Menggabungkan Nash-Nash ‘Uluw Alloh dengan Dzat-Nya dan Ma’iyyah-Nya Menurut Ibnu Taimiyyah

 

Sebelum kita menyebutkan penggabungan antara keduanya, kami ingin mengajukan kaidah yang bermanfaat yang diisyaratkan oleh Penulis Syaikhul Islam Ibnu Taimiyah rohimahulloh dalam kitabnya “al-‘Aql wan Naql” (43, 44), yang ringkasannya:

Jika dikatakan ada pertentangan (ta’aarudh) antara dua dalil, maka ia ada tiga kemungkinan: keduanya qoth’i (pasti), keduanya zhonni (spekulatif), atau salah satunya qoth’i dan yang lain zhonni.

Berikut penjelasan tiga bagian itu:

1. Dua dalil Qoth’i: Yaitu yang akal memastikan ketetapan maknanya. Pertentangan antara keduanya mustahil.

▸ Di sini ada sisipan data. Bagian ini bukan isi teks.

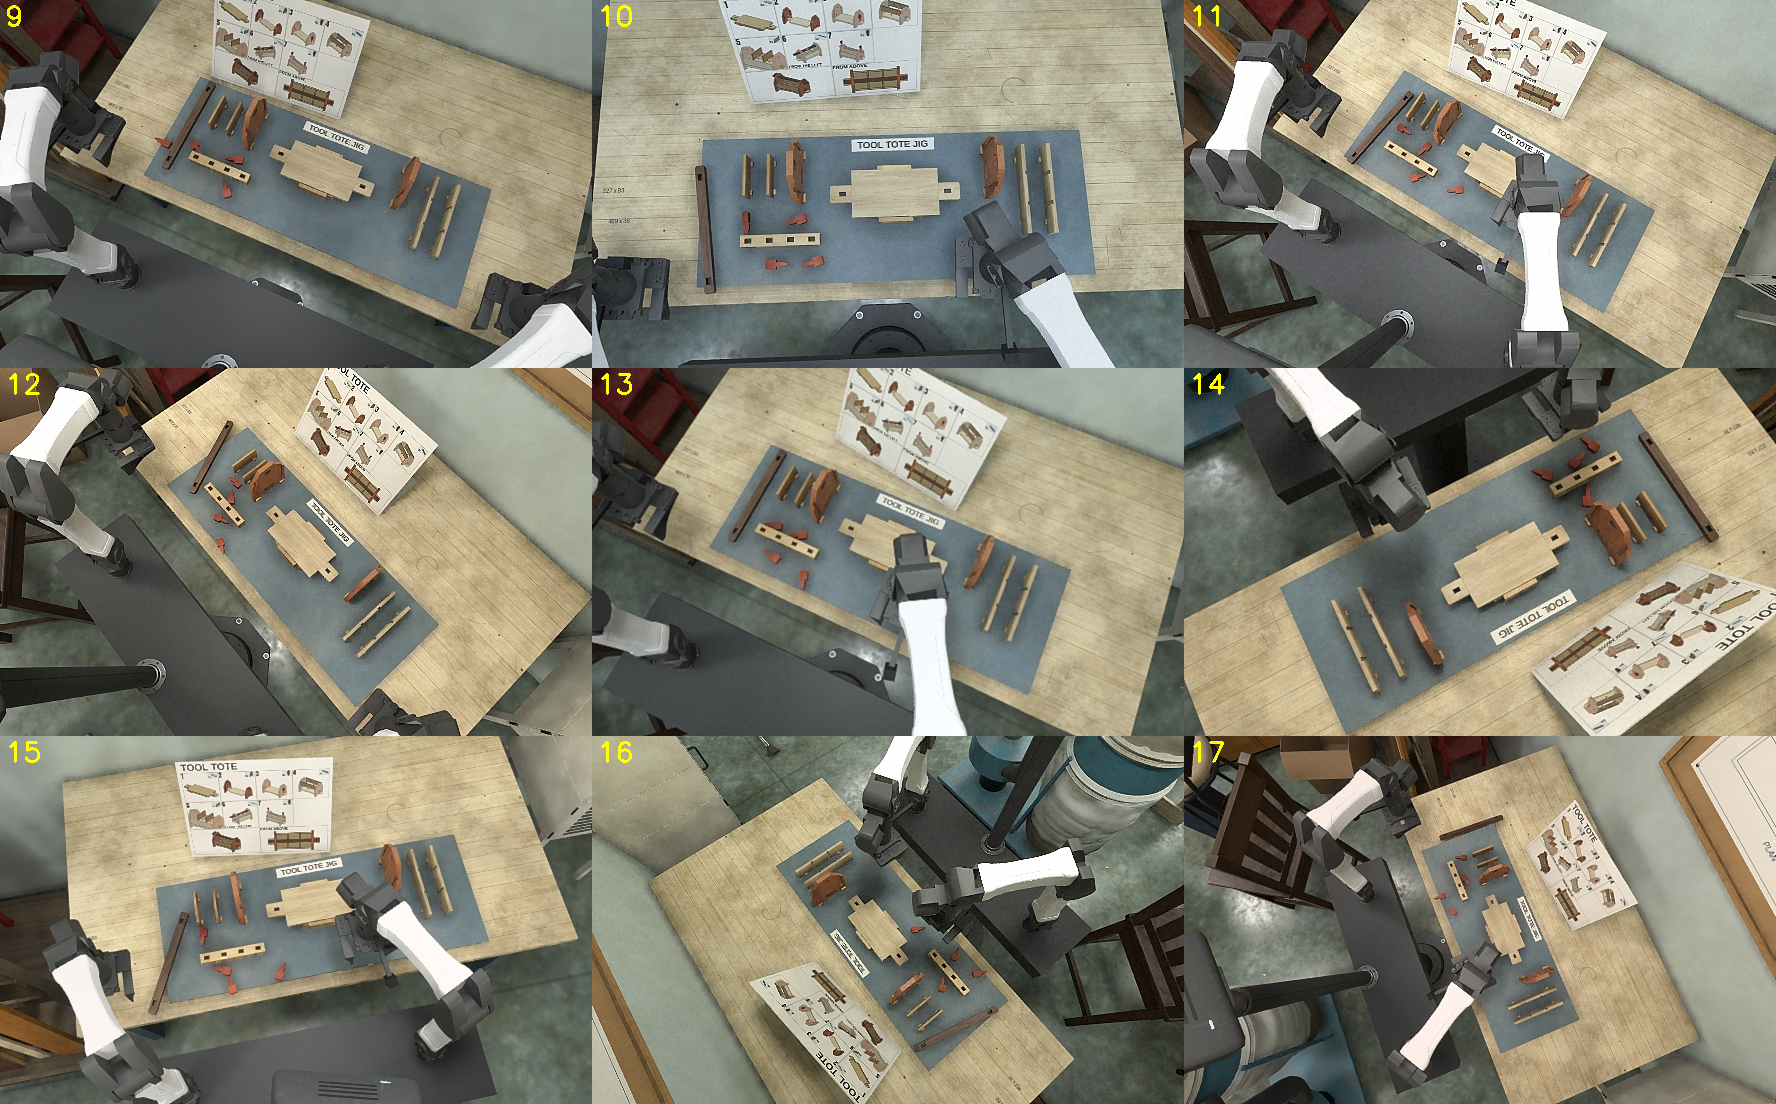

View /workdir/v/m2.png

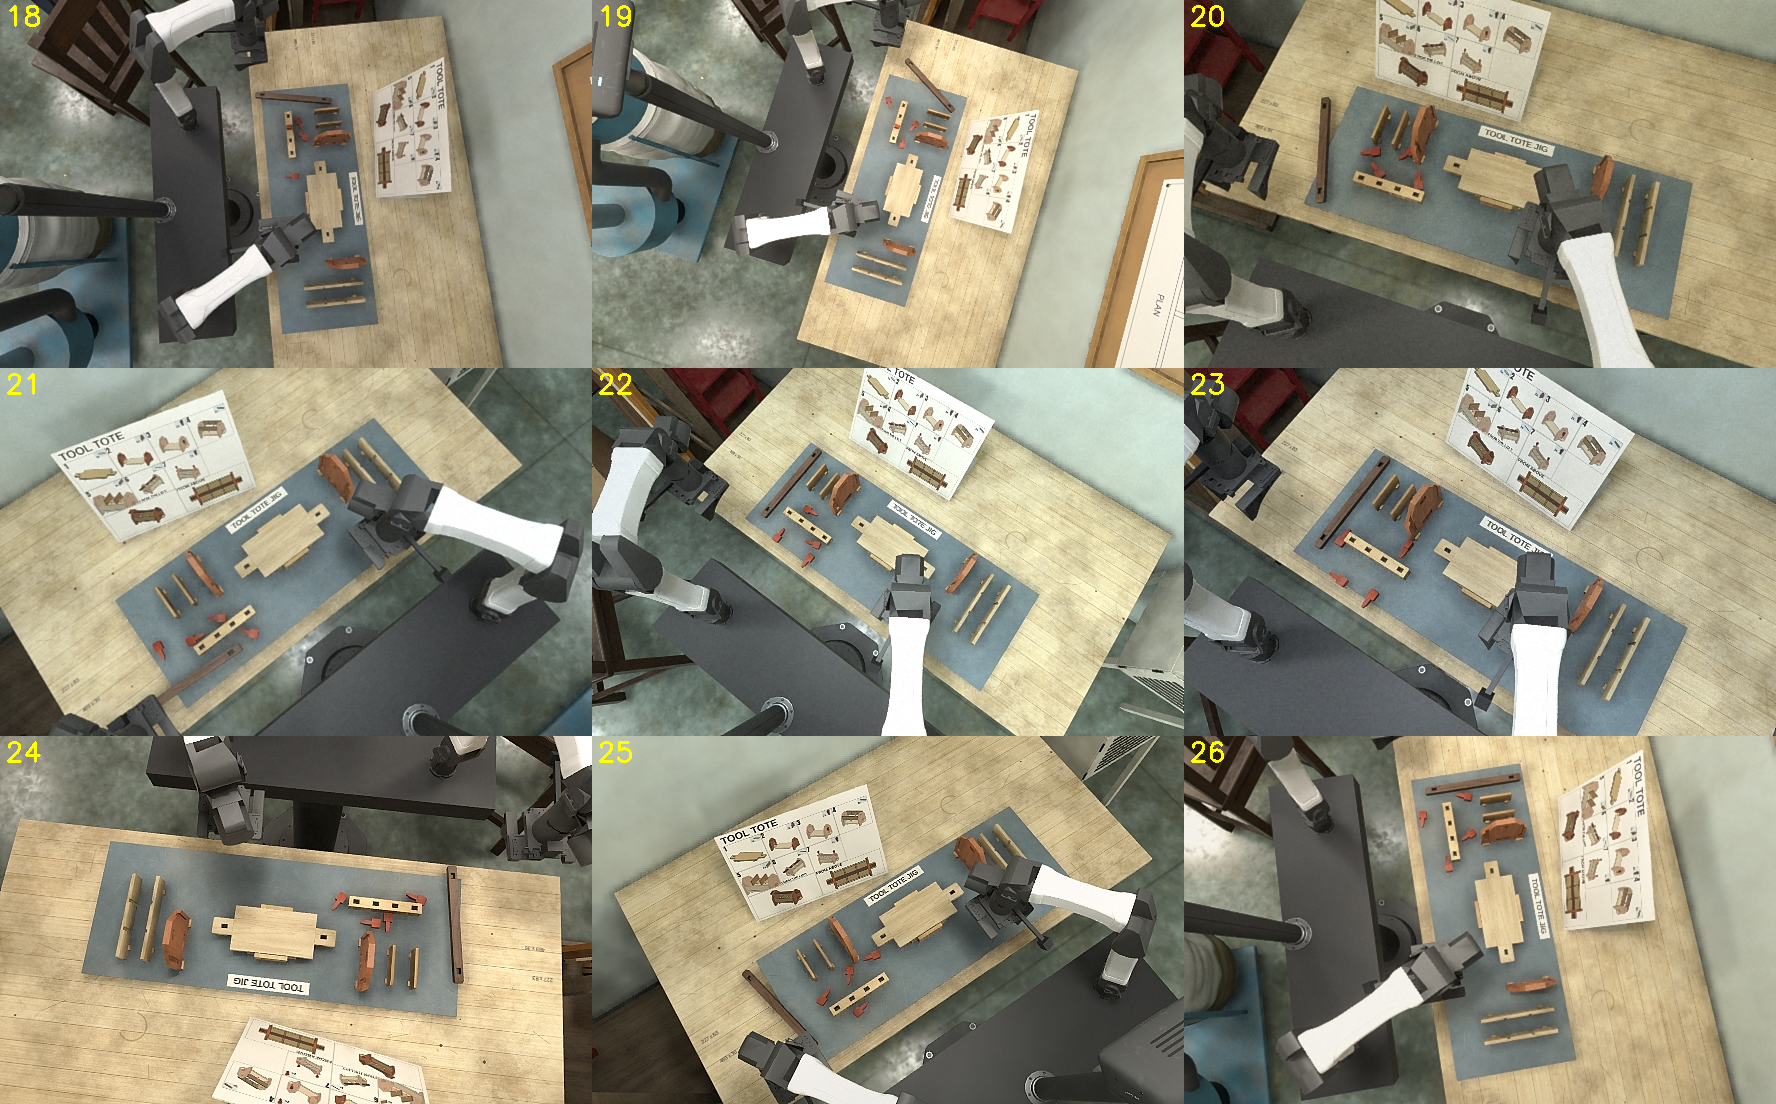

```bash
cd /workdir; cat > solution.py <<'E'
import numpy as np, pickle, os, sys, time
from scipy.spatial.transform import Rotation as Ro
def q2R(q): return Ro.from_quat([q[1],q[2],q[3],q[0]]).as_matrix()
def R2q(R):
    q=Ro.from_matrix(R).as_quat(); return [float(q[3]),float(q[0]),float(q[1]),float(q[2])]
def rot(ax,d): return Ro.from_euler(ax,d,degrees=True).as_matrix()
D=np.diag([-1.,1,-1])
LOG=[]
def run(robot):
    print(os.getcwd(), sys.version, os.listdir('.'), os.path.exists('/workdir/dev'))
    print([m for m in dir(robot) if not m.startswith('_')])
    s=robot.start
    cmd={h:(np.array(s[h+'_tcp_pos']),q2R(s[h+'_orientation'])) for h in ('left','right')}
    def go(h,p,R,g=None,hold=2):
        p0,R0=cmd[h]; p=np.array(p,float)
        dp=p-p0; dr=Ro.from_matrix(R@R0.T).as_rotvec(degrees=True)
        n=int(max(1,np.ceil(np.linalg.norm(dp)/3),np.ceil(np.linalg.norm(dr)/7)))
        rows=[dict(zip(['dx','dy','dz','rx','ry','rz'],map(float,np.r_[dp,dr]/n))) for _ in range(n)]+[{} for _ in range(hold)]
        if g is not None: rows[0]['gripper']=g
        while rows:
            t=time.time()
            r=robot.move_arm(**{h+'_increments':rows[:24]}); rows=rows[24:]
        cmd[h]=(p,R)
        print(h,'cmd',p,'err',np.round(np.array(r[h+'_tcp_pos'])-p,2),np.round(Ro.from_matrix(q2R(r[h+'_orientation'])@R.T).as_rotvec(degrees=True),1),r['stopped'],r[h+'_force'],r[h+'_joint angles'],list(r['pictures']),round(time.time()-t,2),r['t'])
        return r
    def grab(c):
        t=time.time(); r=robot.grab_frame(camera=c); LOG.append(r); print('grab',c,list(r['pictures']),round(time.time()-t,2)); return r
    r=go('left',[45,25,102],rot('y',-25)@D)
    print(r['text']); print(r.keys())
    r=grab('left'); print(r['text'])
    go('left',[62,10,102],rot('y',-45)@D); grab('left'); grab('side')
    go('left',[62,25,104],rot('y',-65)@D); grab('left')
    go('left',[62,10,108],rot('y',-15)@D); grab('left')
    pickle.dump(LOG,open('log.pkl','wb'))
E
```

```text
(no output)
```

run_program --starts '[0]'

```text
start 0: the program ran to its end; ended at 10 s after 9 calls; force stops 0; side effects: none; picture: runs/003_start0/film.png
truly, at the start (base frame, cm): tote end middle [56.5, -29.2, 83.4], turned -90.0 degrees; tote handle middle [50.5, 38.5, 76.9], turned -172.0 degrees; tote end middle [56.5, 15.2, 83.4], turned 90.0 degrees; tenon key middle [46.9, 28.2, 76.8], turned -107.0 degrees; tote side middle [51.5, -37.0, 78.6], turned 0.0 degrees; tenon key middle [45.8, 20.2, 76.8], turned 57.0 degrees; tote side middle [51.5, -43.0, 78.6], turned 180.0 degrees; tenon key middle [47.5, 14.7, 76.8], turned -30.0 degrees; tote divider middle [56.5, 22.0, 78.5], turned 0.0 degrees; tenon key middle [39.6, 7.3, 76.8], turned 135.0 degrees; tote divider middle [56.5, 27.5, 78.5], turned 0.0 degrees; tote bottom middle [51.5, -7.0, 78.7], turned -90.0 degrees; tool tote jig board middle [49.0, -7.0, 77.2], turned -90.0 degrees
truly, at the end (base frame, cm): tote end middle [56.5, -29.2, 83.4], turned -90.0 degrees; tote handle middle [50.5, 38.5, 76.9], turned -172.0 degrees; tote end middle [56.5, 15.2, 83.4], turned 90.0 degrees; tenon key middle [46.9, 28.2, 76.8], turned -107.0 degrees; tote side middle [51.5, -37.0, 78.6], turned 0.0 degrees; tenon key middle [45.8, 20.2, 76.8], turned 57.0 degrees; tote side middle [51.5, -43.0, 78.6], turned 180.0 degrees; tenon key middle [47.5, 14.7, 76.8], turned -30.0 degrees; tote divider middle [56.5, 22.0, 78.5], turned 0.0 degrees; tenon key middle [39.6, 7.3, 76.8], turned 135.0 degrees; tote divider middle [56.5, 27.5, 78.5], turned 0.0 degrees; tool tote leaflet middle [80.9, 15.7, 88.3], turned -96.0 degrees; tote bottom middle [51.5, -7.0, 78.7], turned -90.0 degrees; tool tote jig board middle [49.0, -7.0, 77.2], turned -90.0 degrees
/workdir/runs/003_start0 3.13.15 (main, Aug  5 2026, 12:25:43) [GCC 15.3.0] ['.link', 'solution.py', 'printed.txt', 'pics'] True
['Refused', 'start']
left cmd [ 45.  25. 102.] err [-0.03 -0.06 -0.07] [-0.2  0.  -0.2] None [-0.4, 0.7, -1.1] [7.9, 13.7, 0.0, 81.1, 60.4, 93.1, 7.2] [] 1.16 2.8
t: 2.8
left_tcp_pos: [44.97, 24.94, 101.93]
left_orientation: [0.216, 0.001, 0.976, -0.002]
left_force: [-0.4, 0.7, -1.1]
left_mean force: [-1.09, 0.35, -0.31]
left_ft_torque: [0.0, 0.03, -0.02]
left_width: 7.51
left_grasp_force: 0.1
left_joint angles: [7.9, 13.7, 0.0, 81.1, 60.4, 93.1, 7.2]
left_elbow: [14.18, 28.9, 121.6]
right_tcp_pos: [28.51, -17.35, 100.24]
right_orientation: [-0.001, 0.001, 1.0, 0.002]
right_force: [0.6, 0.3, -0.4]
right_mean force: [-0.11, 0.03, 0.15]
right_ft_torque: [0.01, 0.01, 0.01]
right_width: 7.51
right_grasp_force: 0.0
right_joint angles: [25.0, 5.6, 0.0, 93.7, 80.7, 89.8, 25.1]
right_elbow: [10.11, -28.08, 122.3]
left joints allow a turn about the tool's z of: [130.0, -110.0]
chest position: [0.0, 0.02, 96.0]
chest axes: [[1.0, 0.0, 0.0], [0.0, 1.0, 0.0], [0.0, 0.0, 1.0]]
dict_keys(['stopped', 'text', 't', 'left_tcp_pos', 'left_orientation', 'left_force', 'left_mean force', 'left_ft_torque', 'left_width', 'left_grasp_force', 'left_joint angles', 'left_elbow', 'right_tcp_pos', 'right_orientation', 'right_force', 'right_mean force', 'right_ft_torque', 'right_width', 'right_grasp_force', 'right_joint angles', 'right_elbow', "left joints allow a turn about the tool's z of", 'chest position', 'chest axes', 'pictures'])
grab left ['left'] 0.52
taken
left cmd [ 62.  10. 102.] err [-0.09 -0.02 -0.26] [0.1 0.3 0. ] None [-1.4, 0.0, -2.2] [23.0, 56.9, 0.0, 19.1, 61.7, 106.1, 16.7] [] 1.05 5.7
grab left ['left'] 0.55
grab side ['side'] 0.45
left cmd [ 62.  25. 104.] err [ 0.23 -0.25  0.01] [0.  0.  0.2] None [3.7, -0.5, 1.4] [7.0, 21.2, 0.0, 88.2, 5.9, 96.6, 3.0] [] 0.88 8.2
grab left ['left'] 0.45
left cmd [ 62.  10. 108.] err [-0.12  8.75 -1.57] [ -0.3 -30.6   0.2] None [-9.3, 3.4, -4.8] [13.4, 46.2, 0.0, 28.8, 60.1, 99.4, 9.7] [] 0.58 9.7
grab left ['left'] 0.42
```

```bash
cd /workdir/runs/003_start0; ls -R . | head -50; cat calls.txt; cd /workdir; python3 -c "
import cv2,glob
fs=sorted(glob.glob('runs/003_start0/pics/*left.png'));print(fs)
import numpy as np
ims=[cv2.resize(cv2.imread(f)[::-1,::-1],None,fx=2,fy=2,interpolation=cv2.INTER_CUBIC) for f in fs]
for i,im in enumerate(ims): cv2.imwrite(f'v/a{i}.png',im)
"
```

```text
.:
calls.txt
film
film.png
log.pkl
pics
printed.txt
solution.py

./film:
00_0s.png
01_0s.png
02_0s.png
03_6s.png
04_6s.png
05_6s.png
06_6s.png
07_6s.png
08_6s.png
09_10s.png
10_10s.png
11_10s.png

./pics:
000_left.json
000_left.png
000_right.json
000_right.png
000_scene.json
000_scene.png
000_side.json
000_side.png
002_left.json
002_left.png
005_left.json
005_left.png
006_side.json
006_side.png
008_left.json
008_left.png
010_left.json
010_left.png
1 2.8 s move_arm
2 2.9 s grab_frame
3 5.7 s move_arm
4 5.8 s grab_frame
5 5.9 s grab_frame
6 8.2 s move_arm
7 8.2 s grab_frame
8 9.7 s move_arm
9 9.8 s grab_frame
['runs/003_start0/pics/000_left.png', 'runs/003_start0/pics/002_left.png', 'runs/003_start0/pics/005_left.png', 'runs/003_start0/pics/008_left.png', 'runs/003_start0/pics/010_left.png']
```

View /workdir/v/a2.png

Karena mengatakan bolehnya pertentangan antara keduanya menuntut dua hal: wajibnya hilangnya salah satunya yang itu mustahil; karena yang qoth’i wajib ditetapkan.

Atau tetapnya keduanya bersamaan dengan pertentangan yang itu juga mustahil; karena itu adalah penggabungan dua hal yang bertentangan.

Jika ada yang menyangka adanya pertentangan antara keduanya, maka: entah keduanya tidak qoth’i, atau tidak ada pertentangan di antara keduanya, di mana salah satunya dipahami dengan satu sisi, dan yang kedua dengan sisi lain.

Dan tidak termasuk dalam hal ini nash-nash Al-Kitab dan Sunnah yang qoth’i yang ditetapkan adanya nasakh (penghapusan hukum); karena dalil yang mansukh (dihapus) sudah tidak berlaku, maka tidak ada yang bertentangan dengan yang menghapus.

2. Dua dalil Zhonni: Baik dari sisi petunjuknya (dalalah) maupun dari sisi ketetapannya (tsubut). Maka dicari penguat (tarjih) di antara keduanya, kemudian yang lebih kuat (roojih) didahulukan.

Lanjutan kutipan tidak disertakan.